Often in life we are faced with the need to assess the chances of an event occurring. Whether it is worth buying a lottery ticket or not, what will be the gender of the third child in the family, whether tomorrow the weather will be clear or it will rain again - there are countless such examples. In the simplest case, you should divide the number of favorable outcomes by the total number of events. If there are 10 winning tickets in the lottery, and there are 50 in total, then the chances of getting a prize are 10/50=0.2, that is, 20 against 100. But what if there are several events, and they are closely related? In this case, we will no longer be interested in simple, but in conditional probability. What this value is and how it can be calculated - this will be discussed in our article.
Concept
Conditional probability is the chance of a particular event occurring, given that another related event has already happened. Consider a simple example withtossing a coin. If there has not been a draw yet, then the chances of getting heads or tails will be the same. But if five times in a row the coin lay with the coat of arms up, then agree to expect the 6th, 7th, and even more so the 10th repetition of such an outcome would be illogical. With each repeated heading, the chances of tails appearing grow and sooner or later it will fall out.

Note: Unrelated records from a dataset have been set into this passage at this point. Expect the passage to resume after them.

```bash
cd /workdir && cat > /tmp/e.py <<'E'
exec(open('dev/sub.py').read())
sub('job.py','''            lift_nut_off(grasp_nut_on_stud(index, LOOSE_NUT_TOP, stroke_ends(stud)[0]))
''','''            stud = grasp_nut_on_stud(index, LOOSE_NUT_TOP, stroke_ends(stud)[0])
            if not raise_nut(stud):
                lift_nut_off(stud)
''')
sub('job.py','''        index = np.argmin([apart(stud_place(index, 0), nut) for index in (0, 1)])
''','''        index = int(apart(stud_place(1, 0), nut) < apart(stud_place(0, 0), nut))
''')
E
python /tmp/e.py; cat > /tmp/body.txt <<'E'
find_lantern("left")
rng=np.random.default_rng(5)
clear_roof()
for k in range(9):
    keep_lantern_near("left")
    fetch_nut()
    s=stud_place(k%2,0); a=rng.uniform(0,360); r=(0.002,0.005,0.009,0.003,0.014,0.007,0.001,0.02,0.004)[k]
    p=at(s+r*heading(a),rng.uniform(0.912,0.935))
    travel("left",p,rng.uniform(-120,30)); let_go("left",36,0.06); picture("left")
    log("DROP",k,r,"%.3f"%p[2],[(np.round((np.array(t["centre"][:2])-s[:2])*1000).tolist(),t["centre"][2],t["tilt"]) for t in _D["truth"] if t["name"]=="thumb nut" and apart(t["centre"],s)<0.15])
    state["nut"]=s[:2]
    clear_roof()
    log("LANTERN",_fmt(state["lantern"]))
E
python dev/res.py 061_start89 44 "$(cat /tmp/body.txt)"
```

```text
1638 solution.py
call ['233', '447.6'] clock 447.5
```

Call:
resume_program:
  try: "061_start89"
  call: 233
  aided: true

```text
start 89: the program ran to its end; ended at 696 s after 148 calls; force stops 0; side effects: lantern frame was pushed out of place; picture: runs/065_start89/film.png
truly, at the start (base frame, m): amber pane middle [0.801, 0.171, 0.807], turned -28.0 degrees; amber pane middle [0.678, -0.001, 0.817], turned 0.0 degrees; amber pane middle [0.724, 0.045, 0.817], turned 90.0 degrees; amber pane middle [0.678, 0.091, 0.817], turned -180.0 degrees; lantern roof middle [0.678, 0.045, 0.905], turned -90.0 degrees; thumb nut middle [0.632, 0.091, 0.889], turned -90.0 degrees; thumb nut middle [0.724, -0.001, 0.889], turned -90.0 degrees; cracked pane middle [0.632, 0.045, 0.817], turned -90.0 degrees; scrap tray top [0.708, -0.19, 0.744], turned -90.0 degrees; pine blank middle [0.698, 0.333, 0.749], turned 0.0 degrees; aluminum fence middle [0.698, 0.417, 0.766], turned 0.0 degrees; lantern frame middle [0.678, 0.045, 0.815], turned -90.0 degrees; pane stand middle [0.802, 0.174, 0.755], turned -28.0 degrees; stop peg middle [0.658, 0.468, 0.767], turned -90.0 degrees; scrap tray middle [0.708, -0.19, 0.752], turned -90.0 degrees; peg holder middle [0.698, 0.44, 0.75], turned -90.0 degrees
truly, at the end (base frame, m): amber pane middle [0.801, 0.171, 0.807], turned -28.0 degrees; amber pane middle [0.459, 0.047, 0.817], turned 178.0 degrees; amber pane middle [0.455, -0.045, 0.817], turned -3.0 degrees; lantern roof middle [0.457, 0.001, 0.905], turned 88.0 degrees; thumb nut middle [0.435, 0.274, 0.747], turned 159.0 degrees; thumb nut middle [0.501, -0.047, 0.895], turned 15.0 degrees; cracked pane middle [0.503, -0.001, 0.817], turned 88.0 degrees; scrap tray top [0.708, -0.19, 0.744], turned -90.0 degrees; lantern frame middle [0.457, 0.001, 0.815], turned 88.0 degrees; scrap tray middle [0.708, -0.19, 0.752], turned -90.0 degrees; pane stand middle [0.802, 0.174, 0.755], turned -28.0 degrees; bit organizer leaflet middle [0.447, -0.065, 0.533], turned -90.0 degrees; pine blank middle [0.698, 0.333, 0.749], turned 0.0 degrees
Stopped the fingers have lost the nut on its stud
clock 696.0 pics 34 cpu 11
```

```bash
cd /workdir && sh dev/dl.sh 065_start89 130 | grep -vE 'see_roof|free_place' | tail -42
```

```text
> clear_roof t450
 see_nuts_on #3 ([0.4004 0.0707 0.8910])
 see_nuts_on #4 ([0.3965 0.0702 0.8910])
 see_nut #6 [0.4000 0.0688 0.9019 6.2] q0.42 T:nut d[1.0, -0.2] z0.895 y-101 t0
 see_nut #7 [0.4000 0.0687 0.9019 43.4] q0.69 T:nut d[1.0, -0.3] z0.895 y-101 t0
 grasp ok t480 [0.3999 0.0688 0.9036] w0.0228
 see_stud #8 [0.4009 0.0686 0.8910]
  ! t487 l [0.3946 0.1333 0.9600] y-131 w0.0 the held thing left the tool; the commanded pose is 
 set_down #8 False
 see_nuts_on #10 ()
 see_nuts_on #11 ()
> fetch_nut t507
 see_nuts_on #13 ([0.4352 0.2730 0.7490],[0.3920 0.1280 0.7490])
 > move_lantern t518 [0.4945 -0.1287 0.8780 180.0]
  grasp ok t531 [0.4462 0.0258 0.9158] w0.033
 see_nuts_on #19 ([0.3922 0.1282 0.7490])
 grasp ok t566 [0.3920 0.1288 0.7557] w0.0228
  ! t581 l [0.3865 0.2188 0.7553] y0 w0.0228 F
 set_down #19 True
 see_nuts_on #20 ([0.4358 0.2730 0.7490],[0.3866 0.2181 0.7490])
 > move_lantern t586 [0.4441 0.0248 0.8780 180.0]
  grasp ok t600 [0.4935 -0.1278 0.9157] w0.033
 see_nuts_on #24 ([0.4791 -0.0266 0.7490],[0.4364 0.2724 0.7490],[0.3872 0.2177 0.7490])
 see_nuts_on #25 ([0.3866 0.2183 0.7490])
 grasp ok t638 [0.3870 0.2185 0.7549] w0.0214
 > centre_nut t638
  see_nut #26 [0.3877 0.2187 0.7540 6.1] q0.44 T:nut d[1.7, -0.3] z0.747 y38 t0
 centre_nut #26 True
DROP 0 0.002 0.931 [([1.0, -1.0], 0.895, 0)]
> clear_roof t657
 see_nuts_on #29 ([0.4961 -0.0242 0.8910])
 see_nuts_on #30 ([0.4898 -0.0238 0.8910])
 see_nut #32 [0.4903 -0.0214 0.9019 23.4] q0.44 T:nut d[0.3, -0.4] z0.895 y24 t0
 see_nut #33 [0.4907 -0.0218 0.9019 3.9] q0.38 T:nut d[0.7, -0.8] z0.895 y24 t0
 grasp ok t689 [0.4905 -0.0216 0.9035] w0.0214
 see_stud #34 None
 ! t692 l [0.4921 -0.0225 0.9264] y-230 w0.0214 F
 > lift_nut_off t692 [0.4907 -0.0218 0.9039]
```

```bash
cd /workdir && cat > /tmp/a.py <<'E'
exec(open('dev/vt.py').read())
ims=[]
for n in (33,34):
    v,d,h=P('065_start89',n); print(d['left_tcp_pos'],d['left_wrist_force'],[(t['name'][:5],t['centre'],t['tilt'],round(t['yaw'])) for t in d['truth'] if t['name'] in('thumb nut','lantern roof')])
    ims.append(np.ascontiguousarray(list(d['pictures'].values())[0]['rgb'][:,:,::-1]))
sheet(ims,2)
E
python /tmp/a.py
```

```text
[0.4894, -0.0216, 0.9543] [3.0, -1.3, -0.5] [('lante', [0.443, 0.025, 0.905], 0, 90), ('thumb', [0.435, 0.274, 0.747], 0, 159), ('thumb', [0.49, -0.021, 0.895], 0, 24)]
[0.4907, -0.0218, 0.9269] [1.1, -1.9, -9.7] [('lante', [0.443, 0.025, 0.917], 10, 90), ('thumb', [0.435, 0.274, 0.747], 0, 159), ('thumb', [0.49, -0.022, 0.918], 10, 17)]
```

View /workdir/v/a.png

Conditional probability formula
Let's now figure out how this value is calculated. Let us denote the first event as B, and the second as A. If the chances of occurrence of B are different from zero, then the following equality will be valid:
P (A|B)=P (AB) / P (B), where:
- P (A|B) – conditional probability of outcome A;
- P (AB) - the probability of joint occurrence of events A and B;
- P (B) – probability of event B.
Slightly transforming this ratio, we get P (AB)=P (A|B)P (B). And if we apply the method of induction, then we can derive the product formula and use it for an arbitrary number of events:
P (A1, A2, A3, …A p)=P (A1|A2…Ap )P(A2|A3…Ap)P (A 3|A4…Ap)… R (Ap-1 |Ap)R (Ap).
Practice
To make it easier to understand how the conditional probability of an event is calculated, let's look at a couple of examples. Suppose there is a vase containing 8 chocolates and 7 mints. They are the same size and random.two of them are pulled out in succession. What are the chances that both of them will be chocolate? Let us introduce notation. Let the result A mean that the first candy is chocolate, the result B is the second chocolate candy. Then you get the following:
P (A)=P (B)=8 / 15, P (A|B)=P (B|A)=7 / 14=1/2, P (AB)=8/15 x 1/2=4/15 ≈ 0, 27
Let's consider one more case. Suppose there is a family of two children and we know that at least one child is a girl.
What is the conditional probability that these parents don't have boys yet? As in the previous case, we start with notation. Let P(B) be the probability that there is at least one girl in the family, P(A|B) be the probability that the second child is also a girl, P(AB) be the chances that there are two girls in the family. Now let's do the calculations. In total, there can be 4 different combinations of the sex of children, and in this case, only in one case (when there are two boys in the family), there will be no girl among the children. Therefore, the probability P (B)=3/4, and P (AB)=1/4. Then, following our formula, we get:
P (A|B)=1/4: 3/4=1/3.
The result can be interpreted as follows: if we did not know the gender of one of the children, then the chances of two girls would be 25 against 100. But since we know that one child is a girl, the probability that the family of boys no, increases to one-third.